In concorso d’opera
[di Ernesto Giacomino]
Chiaro che non entro nel merito manco con la punta del naso, ma le ultime turbolenze afferenti al contesto edilizio battipagliese m’hanno riproposto un’auto-domanda un po’ più estesa, panoramica, non su questi fatti in sé ma sulle regole che in generale governano la materia: perché, ogni volta, per fermare una costruzione che si sospetta irregolare, occorre aspettare che sia quasi finita? Settimane di disagio per traffico e passanti, problemi di viabilità, autogru e ruspe e rumori vari di cantiere fin dall’alba: e poi, quando si è finalmente prossimi a sbaraccare e tornare alla normalità, quando magari manca solo una mano d’intonaco, o le ringhiere, o gli infissi, o il portoncino caruccio d’alluminio dorato, zac: signori, tutto bloccato, sloggiate che qua mettiamo i sigilli.

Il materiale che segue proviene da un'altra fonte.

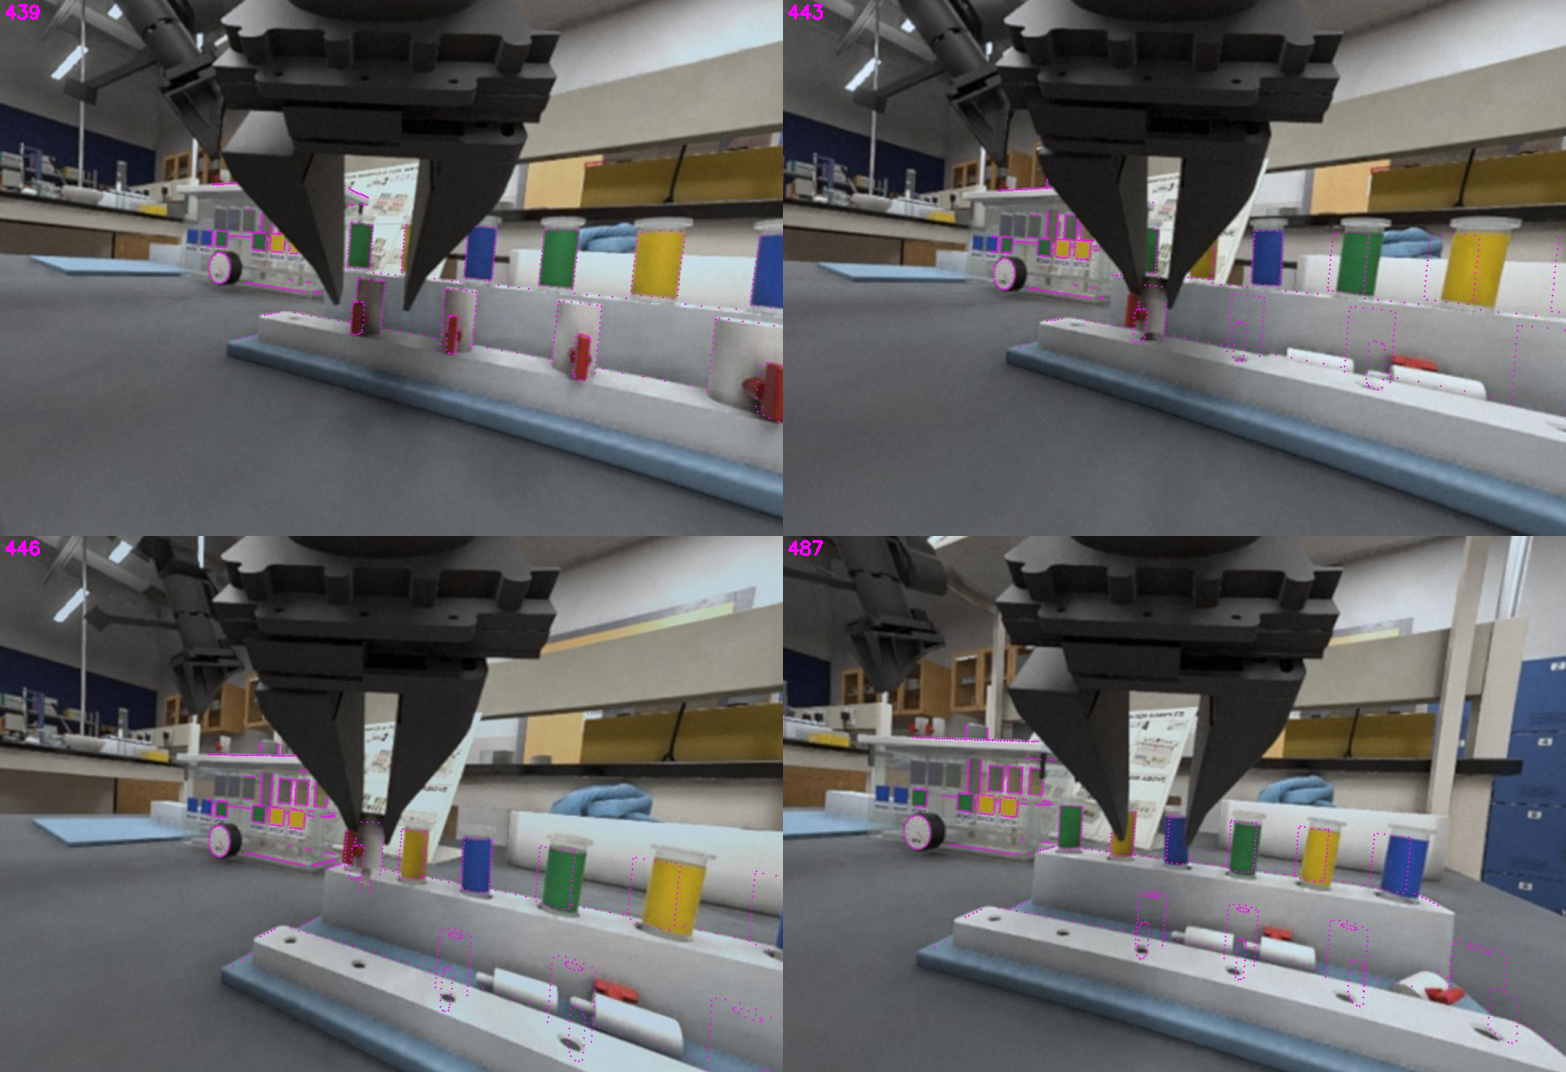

La famosa barzelletta su Michelangelo, insomma: alle prese, lui, con gli ultimi ritocchi della Cappella Sistina, a un certo punto si ritrova sotto l’impalcatura le guardie svizzere che gli urlano:“A Michela’ cancella tutto, ha detto er Papa che che mettemo ’a carta!”.
La genesi, mancata, degli ecomostri: l’opera incompiuta e infruibile, l’ingordigia contro l’arte, la discrasia fra attuazione e ispirazione. Che un conto, è ovvio, è mettere in piedi un manufatto difforme da quello per cui c’è stata data l’autorizzazione, dove eventuali magagne possono vedersi solo a cose fatte. Un altro, però, è trovarsi di fronte a una cosa costruita in conformità a quanto concordato, e andare a contestare gli accordi originari. Voglio dire: davvero ce ne si può accorgere solo a quel punto, che c’era qualche misura da rivedere, qualche carta da controllare, qualche parere da acquisire? Perché, perdonatemi, non è mai bellissimo trovarsi piazzato in un quartiere, rione, frazione, un palazzo perfettamente finito ma con i mattoni a vista, o il piazzale lercio da ripulire, o quegli inquietanti rettangoli vuoti al posto di finestre e balconi. Per mesi, spesso anni. A volte per sempre. E il già discutibile aplomb estetico battipagliese di tutto avrebbe bisogno, oggi, fuorché dell’identico fascino d’un semi-caseggiato in attesa di sanatoria sulla litoranea di Praia a Mare.
Non sarebbe più semplice farli prima, certi controlli? Che ne so: io vado al Comune, chiedo una concessione, quello controlla e – se è tutto posto – me la dà. Poi però facciamo che il magistrato lo interpello subito, come passaggio ulteriore: dotto’, questo è il progetto, questa la concessione edilizia, studiatevi le carte ed entro un tot prestabilito di giorni datemi l’ok definitivo. Dice: e, vabbe’, ma quello il giudice quando blocca mica agisce d’ufficio, si muove su iniziativa di qualche controparte che è contraria a quella costruzione. Benissimo: allora giriamola stile pubblicazioni di matrimonio, una volta avuta la concessione edilizia la esponiamo in una bacheca comunale, diciamo: io parto con questi lavori in questa zona per questo progetto, chi è contrario parli entro trenta, o sessanta, o eccetera giorni, o taccia per sempre. E giù auguri, confettate e figli maschi.
È evidente, insomma, che bloccare qualcosa che non è ancora iniziato è sempre esponenzialmente meno costoso che farlo quando è già finito. Ancor più quando, a controversia risolta, il danneggiato non è mai soltanto chi ha vinto in tribunale.